The “Trends” platform can provide a weekly snapshot of activities across the region. These trends can also be viewed at the state, county, and even census tract level. A snapshot includes the numbers of daily trips, vehicle miles traveled (VMT), trip start times, and trips to work and school.
The “Places” platform allows planners to do road link and transit line analysis, showing information such as trip origin, destination, length of trip, trip mode, breakdown of travelers, household income of transit line users, and even the reason for the trip. Replica also provides spending data across sectors such as gas stations, grocery stores, and restaurants and bars. Race and ethnicity data are also included in the available classifications of travelers within Replica, though application of these data still need more testing and evaluation.
How Replica Protects Anonymity
The partnering agencies placed a high priority on privacy and confidentiality. It is important to note that Replica’s outputs do not release raw data. Instead, Replica turns the raw data into synthesized “replicas.” That way, no actual raw geolocation data of individuals is accessible, making tracking individual movements impossible. Only the synthesized outputs are shared.
More specifically, the Replica platform uses American Community Survey (ACS) data and other sources about who lives in a given area as well as regional housing and employment availability. See detailed listing of data sources. It then applies modeling and optimization algorithms to generate a representative population that is statistically equivalent to the census population, and then matches the population to “personas,”, which are an amalgam of synthetic travel and activity patterns based on raw device data. These representative people and households are assigned housing units and locations of workplaces and schools. Personas extract behavioral patterns from de-identified mobile location data collected from mobile devices of real people. In this way, the source data is aggregated and de-personalized so the resulting insights are anonymized.
Back to Planning
The first step for planners using Replica is to validate the tool’s synthetic data by comparing it to on-the-ground observed data. SACOG’s modeling team validated it against Caltrans’ traffic data, population data, and data from local agencies and transit operators, and found it to be good for a variety of applications. Replica also tags its own insights with measures of how confident it is about the data.

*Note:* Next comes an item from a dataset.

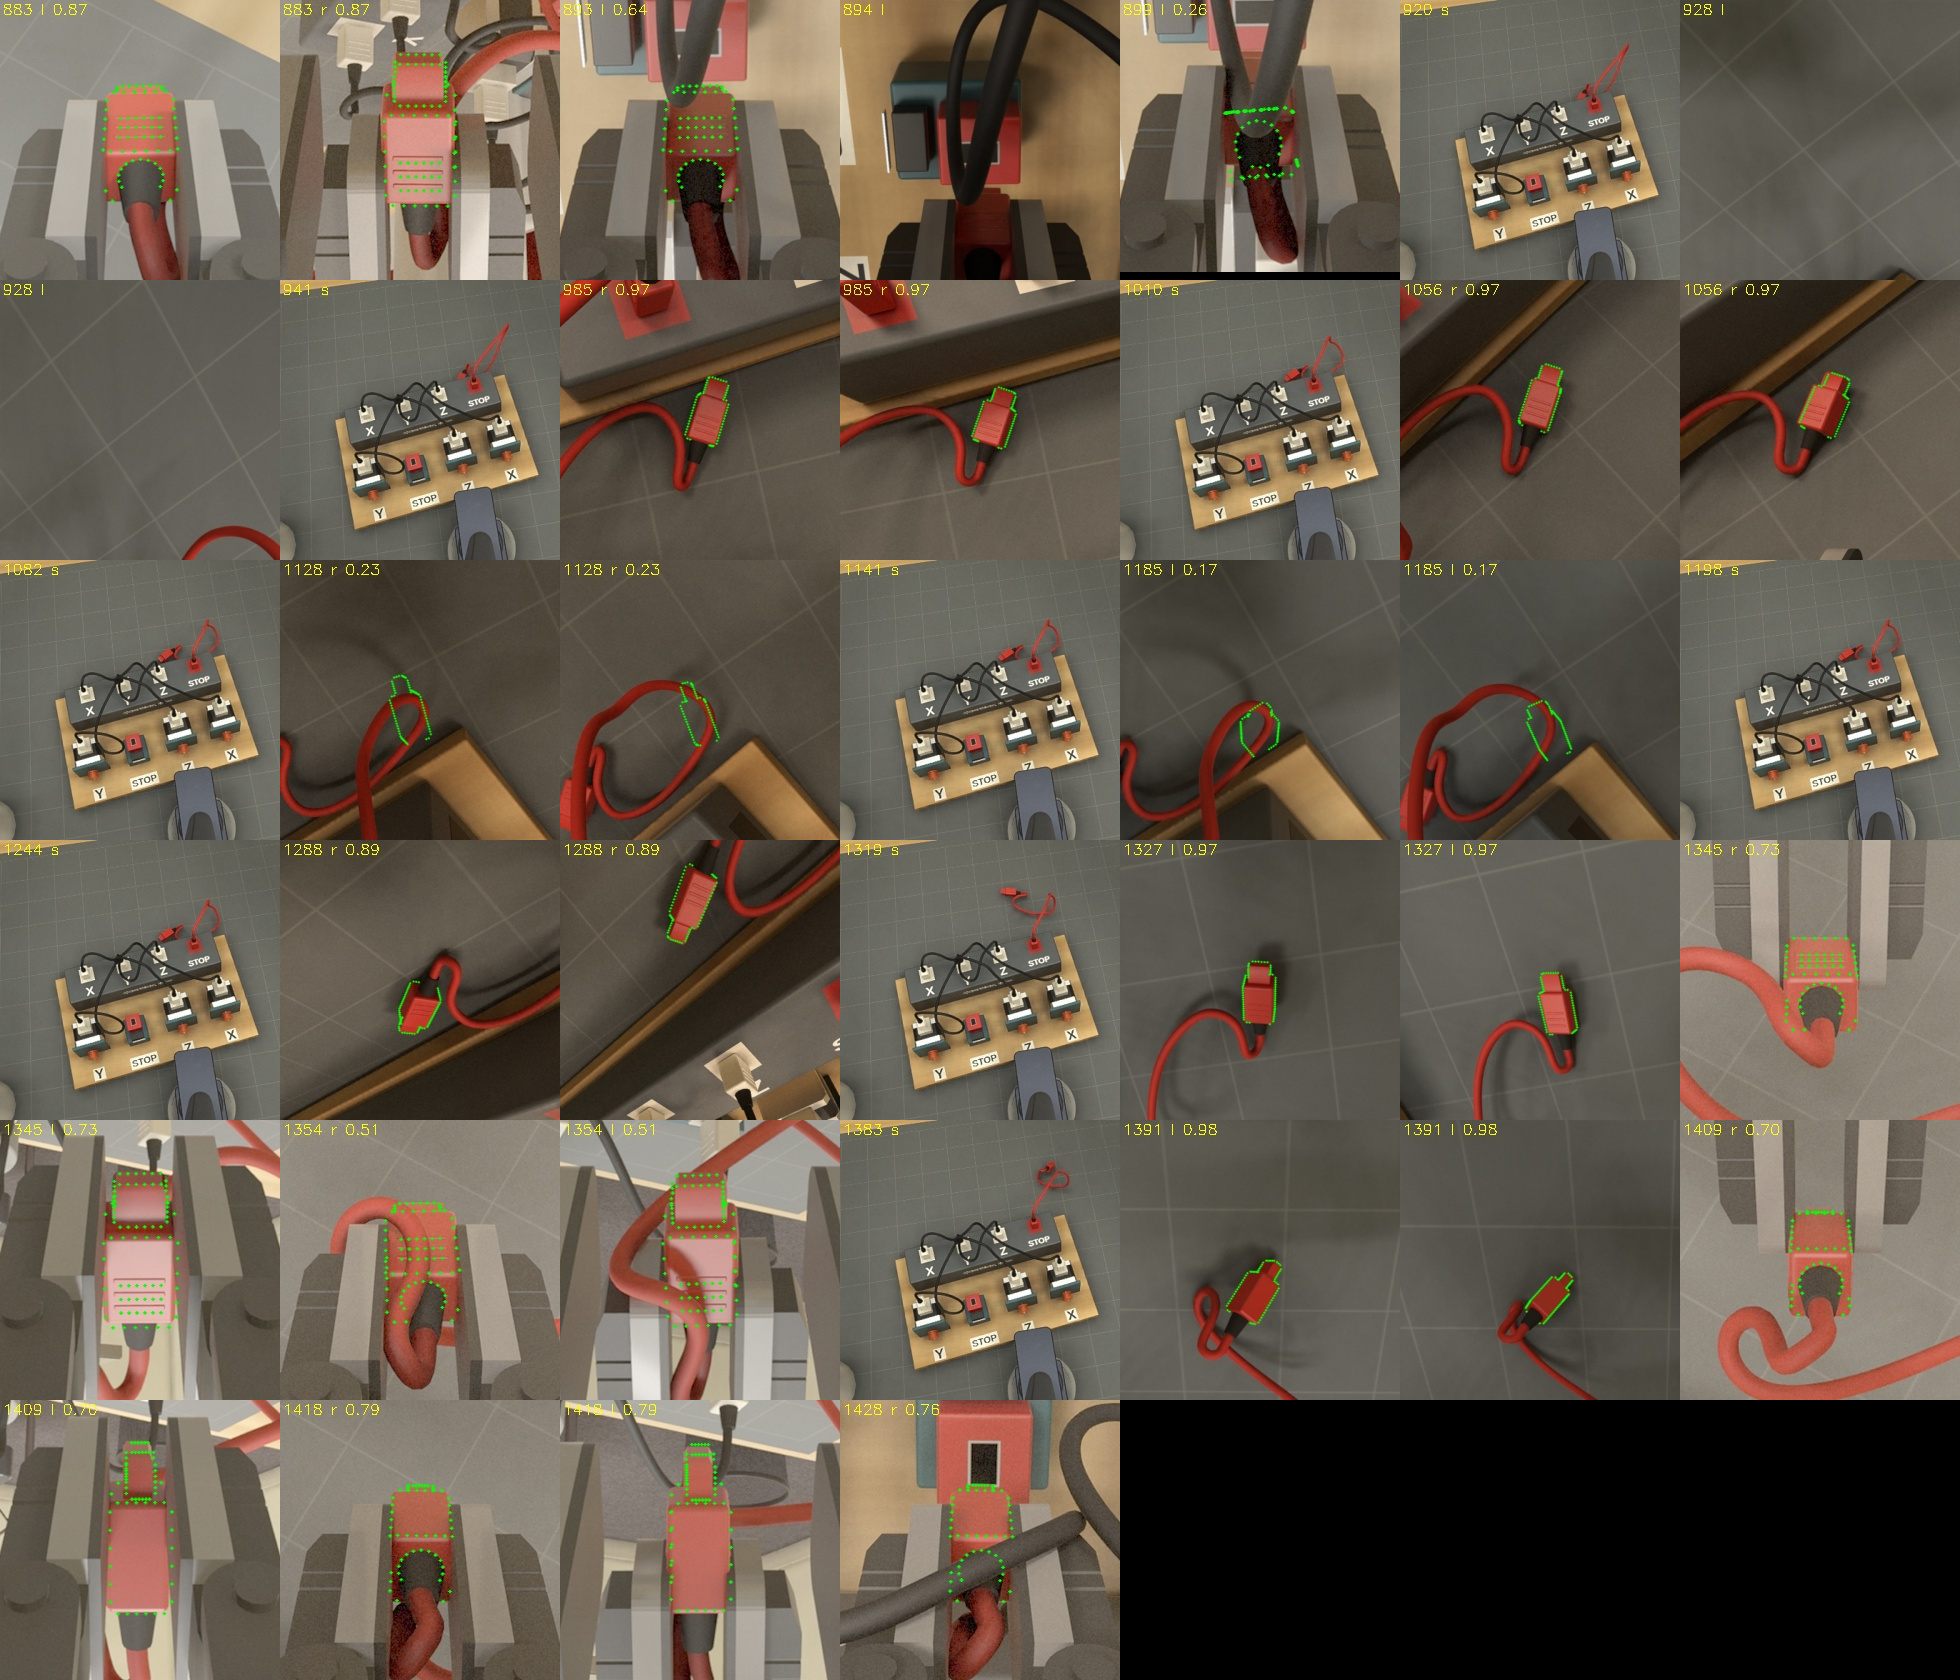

The ground-truth validation process described above was a minimum threshold for SACOG and its state partners. SACOG has used it to gain insights about their projects. The Places feature provide , which shows information in quarters from fall 2018 to fall 2020. For example, using filters and layers, planners can do road link analysis and transit line analysis, showing information such as trip origin, destination length of trip, trip mode, ethnic breakdown of travelers, household income of transit line users, and even the reason for the trip.
This kind of data is relatively new, so it is difficult to go back farther than a couple of years to compare conditions because the data did not exist “way back then.”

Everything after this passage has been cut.